¡Cuántas cosas! Leerlos convoca una
emoción cercana que al mismo tiempo me urge y me alegra. Antes que nada, la
pena por nuestras venezolanas. Ellas están sufriendo y este blog con ellas.
Luego la precisa evocación de Paco. Qué personaje tuvimos el privilegio de
tener con nosotros. La última vez que me escribió, entraba a mi buzón como
Francisco Céspedes, me dijo que iba a algo muy arduo y que había dejado una
carta para mí. Se ve que la dejó escondida, porque no me ha llegado. De todos
modos, él aquí anda, con su paso inteligente y su mirada buena. Teresa nos ha
contado que renunció a una esperanza y que está triste y que no es ella la que
cedió. Yo le he dicho por correo: “tú eres la otra y eres la que renunció y eres la del sauna. Pero sobre
las tres eres la que cuenta a esas tres. No te entristezcas, eres una mujer
fuerte y audaz”. Manu dice que duda de mi regreso al blog. Tiene razón. No he
dado pruebas en contra, pero he de darlas. Igual que ha de irse, para mi pena,
el calor que agobia a nuestra Beatriz. A mí el calor me gusta. Así que aquí les
dejo un recuento de mi mirada en estos días.
Punto y aparte:
Es abril y hace un mes que estallaron las
jacarandas.
Con el aire cruzando sobre su tenue azul,
hará calor y estará en todo lo alto lo que a muchos nos parece la mejor época
del año. La ciudad pierde el pardo que suele acompañarnos a lo largo de meses
aciagos para el horizonte. Hasta el ruido de espanto con que cruzan los
aviones, sobre las casas del barrio, se atenúa. Porque uno puede salir a
caminar la calzada que riegan las primeras flores dormidas en el suelo.
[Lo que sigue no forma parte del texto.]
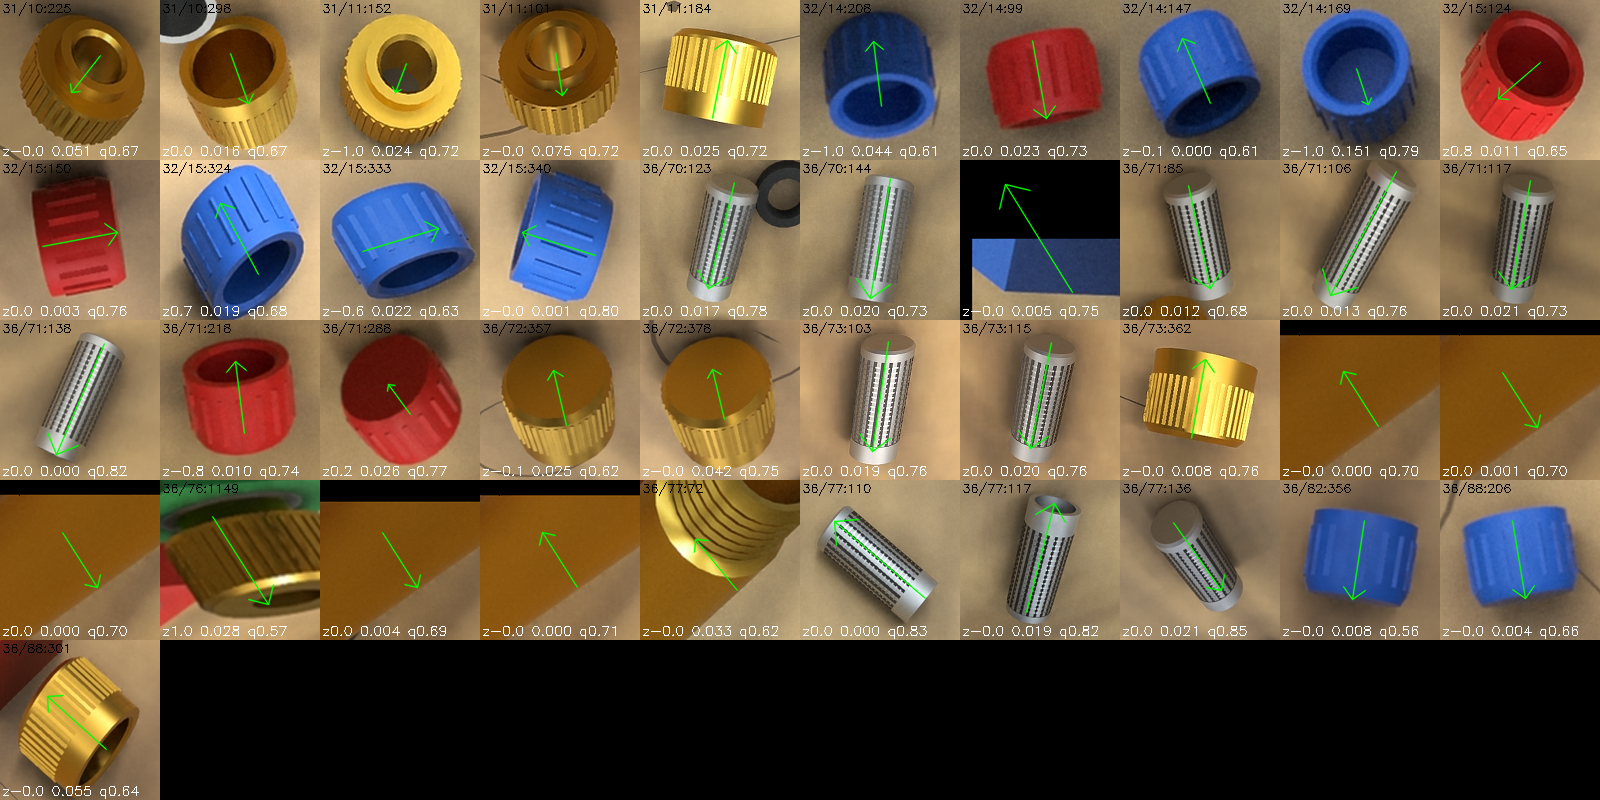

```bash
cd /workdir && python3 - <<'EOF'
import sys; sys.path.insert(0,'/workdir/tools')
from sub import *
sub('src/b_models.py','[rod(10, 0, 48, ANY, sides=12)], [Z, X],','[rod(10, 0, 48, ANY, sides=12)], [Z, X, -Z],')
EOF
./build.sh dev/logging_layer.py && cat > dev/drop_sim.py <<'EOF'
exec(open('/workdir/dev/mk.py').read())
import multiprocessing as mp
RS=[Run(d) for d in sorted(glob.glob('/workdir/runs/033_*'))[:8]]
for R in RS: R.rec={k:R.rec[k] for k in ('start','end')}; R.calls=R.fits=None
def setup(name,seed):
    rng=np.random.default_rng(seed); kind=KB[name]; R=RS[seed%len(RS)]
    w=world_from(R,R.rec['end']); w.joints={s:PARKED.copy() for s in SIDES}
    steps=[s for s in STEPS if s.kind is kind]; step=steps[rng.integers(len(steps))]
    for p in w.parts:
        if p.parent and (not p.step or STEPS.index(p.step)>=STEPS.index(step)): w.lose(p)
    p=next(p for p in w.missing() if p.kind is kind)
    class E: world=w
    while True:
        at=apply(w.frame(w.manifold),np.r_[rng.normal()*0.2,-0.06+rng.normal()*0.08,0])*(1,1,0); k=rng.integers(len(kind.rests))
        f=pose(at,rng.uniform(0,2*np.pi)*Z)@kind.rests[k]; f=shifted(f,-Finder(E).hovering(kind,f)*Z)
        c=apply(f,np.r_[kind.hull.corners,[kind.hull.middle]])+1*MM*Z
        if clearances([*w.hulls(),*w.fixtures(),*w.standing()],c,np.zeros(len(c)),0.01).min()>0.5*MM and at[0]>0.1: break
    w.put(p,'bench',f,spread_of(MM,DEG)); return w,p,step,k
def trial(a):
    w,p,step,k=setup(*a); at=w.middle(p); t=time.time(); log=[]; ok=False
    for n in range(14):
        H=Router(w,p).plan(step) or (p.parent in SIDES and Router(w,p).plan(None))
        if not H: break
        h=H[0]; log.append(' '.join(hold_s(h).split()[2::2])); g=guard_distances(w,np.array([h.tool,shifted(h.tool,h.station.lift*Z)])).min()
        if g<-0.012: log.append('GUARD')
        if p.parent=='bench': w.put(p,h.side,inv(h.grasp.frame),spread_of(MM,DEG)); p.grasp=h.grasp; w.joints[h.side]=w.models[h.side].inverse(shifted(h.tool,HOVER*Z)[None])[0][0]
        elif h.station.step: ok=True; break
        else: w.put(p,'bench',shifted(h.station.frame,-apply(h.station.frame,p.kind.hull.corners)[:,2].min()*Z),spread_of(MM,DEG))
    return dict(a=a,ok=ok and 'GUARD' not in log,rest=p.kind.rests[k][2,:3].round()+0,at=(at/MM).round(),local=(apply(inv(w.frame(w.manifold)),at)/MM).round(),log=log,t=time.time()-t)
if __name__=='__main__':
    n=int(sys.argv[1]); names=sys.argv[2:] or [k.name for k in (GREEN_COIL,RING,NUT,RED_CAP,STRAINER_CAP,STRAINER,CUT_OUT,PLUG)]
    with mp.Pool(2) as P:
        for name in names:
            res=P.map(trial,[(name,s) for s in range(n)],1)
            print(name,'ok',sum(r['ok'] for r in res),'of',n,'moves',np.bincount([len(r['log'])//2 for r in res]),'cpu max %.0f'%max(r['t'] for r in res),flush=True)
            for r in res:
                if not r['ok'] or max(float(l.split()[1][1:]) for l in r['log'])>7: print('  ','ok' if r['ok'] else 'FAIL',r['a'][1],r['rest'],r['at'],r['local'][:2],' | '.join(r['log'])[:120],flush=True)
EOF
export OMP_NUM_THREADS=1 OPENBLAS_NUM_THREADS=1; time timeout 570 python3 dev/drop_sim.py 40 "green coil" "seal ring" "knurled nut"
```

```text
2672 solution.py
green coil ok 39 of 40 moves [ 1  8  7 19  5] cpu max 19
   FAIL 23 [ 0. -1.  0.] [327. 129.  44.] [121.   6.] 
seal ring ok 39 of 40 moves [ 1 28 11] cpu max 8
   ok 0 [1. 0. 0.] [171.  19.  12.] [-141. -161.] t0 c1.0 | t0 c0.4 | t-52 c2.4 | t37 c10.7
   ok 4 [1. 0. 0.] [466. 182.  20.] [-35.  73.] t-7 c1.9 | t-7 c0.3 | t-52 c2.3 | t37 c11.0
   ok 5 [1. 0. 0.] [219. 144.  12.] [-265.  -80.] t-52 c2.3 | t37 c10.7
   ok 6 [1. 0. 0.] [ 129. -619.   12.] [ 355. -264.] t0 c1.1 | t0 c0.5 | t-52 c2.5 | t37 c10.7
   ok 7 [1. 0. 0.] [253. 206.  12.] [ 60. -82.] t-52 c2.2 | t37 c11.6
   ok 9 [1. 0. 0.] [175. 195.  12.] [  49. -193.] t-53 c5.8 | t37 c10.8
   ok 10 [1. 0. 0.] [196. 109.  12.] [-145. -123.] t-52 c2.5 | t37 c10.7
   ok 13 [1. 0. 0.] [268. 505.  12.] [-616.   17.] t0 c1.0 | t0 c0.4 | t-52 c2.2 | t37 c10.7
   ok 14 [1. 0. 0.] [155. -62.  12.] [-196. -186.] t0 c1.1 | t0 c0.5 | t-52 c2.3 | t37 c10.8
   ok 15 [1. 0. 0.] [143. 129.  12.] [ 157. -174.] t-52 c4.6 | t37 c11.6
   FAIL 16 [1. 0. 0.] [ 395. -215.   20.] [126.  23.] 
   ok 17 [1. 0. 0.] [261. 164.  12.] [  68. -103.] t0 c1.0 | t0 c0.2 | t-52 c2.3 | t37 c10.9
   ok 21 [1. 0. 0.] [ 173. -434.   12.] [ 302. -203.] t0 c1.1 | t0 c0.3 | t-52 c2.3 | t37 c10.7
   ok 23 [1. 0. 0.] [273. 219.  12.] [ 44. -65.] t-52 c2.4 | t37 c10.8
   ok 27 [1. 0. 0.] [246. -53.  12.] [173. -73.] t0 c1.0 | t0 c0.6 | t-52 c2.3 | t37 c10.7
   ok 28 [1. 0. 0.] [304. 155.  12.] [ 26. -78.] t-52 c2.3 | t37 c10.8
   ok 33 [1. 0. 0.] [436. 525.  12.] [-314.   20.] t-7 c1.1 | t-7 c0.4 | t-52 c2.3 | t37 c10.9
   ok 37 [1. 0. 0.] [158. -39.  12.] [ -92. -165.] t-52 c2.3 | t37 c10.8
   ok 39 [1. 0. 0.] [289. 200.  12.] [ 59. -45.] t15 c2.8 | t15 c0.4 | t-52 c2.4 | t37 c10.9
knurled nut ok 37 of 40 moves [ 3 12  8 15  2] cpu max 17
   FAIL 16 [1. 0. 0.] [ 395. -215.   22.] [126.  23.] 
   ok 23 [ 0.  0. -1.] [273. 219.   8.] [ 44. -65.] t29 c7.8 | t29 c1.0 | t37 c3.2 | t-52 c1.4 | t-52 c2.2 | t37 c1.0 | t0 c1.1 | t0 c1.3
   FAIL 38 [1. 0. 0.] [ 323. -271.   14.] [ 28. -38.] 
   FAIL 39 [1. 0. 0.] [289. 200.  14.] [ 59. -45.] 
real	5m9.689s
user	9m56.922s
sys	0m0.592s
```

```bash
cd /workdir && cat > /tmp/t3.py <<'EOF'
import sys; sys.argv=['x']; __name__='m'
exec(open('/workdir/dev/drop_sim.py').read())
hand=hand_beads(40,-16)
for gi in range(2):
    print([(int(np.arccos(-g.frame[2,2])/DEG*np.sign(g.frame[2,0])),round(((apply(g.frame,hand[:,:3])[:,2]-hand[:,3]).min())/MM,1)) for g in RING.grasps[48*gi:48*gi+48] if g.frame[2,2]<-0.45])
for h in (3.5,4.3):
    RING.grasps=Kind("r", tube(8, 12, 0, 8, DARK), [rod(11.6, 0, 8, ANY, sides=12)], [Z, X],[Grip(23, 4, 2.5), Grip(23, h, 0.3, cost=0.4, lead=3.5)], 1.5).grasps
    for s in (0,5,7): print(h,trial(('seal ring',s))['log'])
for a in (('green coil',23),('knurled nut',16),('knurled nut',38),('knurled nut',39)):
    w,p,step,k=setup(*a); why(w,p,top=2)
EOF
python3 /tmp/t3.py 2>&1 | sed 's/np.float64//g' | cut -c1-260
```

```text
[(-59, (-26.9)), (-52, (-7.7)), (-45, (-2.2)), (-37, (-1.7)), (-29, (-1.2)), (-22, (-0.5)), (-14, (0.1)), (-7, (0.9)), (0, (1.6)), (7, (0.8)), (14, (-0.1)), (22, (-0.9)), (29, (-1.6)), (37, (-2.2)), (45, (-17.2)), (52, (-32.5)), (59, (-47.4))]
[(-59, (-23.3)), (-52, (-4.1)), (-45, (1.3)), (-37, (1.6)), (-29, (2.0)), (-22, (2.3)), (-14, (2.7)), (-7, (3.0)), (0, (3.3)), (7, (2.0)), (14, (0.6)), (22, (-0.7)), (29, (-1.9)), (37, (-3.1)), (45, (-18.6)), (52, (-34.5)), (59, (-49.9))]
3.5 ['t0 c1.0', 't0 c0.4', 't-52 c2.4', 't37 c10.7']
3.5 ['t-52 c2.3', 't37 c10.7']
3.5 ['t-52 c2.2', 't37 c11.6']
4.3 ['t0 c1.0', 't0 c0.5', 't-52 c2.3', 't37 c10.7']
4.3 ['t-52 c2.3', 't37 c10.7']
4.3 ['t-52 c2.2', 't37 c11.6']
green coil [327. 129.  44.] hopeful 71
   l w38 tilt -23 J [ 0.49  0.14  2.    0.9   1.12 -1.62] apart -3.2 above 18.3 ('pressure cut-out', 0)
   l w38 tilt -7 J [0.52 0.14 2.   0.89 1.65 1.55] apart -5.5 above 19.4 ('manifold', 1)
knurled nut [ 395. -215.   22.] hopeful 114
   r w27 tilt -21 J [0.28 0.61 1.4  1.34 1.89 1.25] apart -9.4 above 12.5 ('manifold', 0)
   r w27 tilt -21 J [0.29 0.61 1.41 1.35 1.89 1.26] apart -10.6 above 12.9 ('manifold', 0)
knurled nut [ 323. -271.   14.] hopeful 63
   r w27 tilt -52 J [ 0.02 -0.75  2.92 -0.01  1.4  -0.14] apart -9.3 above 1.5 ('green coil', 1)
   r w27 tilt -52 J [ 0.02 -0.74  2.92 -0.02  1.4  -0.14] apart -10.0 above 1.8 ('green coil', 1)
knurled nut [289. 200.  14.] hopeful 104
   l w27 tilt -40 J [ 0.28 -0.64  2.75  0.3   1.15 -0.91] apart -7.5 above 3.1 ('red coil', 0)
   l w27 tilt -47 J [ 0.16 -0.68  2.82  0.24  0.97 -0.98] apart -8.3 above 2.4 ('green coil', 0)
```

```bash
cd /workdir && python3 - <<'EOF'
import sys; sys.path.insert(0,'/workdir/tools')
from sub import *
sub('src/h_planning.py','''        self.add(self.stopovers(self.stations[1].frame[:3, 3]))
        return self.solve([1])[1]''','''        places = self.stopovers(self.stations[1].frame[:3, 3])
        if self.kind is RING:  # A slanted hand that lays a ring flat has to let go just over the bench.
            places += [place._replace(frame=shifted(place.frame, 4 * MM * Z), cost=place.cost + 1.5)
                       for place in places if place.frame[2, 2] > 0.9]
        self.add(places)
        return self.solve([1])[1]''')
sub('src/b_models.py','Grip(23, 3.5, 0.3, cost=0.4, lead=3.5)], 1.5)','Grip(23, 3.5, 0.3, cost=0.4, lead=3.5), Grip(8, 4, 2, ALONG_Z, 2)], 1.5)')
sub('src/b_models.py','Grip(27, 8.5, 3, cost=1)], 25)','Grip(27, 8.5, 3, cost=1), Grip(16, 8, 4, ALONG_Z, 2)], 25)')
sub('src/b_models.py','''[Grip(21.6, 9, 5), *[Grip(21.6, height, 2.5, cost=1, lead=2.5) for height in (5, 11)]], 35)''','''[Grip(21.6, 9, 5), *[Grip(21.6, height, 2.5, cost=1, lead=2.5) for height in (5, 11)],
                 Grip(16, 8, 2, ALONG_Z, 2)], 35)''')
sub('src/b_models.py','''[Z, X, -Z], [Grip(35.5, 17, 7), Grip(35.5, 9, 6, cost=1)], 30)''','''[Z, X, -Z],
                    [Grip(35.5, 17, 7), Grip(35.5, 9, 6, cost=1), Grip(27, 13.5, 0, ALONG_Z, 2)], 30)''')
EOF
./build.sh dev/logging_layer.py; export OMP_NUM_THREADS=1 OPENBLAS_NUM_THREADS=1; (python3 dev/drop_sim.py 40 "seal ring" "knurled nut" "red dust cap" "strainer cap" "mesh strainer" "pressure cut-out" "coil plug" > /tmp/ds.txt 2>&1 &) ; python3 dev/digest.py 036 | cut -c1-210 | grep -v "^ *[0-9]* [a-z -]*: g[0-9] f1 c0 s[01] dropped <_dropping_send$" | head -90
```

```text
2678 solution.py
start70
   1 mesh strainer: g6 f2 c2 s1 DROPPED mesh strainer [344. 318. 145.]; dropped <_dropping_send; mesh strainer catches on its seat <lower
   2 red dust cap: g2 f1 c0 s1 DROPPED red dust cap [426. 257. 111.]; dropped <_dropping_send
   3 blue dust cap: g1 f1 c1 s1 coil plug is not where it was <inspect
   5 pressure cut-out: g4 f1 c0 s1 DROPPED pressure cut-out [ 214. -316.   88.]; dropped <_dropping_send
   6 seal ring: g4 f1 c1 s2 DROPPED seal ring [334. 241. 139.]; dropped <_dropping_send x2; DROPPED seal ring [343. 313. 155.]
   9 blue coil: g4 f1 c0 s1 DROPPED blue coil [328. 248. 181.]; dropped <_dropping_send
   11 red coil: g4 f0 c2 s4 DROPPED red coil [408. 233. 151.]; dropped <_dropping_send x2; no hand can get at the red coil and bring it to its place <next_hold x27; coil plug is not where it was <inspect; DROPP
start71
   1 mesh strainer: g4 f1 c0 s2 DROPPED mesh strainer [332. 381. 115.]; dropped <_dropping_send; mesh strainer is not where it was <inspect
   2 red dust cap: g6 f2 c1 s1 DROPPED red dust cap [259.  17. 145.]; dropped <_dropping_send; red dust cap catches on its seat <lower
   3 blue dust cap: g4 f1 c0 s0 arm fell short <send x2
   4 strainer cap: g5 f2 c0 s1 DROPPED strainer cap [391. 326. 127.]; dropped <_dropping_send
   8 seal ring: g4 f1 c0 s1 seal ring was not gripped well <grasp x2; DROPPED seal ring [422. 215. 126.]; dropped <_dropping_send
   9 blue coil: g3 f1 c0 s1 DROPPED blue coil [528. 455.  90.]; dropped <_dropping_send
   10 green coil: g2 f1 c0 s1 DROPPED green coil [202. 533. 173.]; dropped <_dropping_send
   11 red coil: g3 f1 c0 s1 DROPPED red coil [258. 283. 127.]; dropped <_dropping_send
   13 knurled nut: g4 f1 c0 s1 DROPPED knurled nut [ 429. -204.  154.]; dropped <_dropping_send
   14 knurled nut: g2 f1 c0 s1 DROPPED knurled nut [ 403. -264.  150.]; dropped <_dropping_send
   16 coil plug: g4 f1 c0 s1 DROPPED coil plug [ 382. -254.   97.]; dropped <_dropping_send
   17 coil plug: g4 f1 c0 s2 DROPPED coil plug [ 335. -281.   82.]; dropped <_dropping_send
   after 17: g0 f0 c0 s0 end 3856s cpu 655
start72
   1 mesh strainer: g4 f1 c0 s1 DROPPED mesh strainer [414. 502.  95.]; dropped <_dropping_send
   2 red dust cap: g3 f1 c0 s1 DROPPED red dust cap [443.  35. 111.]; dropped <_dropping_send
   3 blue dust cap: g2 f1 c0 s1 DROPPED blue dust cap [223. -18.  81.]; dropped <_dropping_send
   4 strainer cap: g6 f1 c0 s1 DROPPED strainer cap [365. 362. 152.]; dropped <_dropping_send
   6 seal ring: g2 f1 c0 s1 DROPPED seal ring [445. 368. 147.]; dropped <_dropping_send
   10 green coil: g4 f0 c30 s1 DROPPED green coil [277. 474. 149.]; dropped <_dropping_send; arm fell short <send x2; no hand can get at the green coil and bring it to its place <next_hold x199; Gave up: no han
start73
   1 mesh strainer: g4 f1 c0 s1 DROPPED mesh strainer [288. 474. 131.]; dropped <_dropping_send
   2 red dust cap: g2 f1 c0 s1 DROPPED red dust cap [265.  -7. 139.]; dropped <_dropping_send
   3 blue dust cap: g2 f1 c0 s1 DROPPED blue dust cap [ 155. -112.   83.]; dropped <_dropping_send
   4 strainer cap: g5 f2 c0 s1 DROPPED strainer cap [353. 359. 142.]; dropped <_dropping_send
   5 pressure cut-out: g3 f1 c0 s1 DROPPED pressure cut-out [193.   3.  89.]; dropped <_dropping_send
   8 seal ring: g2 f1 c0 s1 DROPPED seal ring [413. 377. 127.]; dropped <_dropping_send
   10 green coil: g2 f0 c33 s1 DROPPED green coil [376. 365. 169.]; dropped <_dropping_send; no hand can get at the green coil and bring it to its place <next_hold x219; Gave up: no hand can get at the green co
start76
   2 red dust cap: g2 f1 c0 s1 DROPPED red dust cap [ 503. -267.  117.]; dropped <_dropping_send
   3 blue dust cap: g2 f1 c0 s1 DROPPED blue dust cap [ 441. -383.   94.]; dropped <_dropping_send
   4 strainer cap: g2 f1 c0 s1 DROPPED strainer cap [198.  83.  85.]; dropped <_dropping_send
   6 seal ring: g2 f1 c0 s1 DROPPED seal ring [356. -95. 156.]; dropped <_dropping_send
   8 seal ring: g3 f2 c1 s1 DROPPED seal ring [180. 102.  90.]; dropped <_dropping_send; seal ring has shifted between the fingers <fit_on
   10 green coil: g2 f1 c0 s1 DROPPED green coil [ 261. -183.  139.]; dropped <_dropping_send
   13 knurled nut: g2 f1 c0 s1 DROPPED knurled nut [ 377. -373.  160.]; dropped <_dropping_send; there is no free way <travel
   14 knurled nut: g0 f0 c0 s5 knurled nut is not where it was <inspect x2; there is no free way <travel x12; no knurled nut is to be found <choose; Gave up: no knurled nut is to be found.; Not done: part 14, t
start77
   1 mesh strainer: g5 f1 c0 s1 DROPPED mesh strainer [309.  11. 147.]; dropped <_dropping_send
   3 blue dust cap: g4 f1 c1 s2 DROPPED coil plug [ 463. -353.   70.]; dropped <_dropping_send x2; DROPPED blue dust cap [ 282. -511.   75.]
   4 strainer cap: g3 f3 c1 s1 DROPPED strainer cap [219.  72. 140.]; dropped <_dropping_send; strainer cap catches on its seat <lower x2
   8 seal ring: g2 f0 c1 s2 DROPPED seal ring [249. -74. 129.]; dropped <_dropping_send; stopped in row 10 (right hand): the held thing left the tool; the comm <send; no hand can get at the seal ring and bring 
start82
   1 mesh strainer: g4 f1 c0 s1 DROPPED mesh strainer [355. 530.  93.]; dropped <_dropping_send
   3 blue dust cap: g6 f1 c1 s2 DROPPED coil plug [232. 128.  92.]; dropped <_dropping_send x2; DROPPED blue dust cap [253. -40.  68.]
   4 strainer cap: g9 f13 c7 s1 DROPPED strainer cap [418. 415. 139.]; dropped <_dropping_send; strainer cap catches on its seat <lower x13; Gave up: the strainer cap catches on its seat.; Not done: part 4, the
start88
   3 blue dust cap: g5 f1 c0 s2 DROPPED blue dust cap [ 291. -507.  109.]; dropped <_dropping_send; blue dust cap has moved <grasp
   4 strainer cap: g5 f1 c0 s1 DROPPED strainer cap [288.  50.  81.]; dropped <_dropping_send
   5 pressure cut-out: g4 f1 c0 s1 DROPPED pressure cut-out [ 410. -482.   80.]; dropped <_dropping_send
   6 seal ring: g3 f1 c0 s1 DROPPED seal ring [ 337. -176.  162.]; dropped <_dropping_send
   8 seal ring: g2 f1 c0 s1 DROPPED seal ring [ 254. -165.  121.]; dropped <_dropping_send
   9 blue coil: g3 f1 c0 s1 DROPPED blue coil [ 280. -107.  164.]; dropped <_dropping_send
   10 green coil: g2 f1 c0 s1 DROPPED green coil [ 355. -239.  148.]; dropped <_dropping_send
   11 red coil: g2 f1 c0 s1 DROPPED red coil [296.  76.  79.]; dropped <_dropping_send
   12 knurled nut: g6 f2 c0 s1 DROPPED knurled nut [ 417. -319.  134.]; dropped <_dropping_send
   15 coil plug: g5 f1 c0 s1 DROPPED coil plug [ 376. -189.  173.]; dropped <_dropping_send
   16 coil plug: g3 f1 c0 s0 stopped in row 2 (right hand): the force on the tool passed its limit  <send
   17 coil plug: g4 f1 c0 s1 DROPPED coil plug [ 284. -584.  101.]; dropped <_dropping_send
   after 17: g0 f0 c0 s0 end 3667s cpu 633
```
Hay épocas que nos llevan a la infancia.
Y meses en que la juventud, o su memoria, toman todos los días y nos alzan en
vilo. Abril me lleva sin remilgo a cuando aún estaban vivos mis primeros
muertos y su presencia, -como la eternidad-, era un cobijo imposible de
apreciar. Del todo inverosímil que no existiera. Como ahora a tantos les parece
inverosímil que alguien se atreva a desafiar la certeza de que Bernal Díaz del
Castillo fue un soldado sencillo, pero genial, que puso ante nosotros una
emoción imposible de imaginar sin su ayuda. La ciudad milagrosa que vieron por
primera vez quienes luego vendrían a ser, también, para reivindicación de una
pitonisa llamada Malinche, la mitad de nuestros antepasados. Que si Bernal fue
Cortés. Yo qué sé. Para el caso de la paternidad, da igual.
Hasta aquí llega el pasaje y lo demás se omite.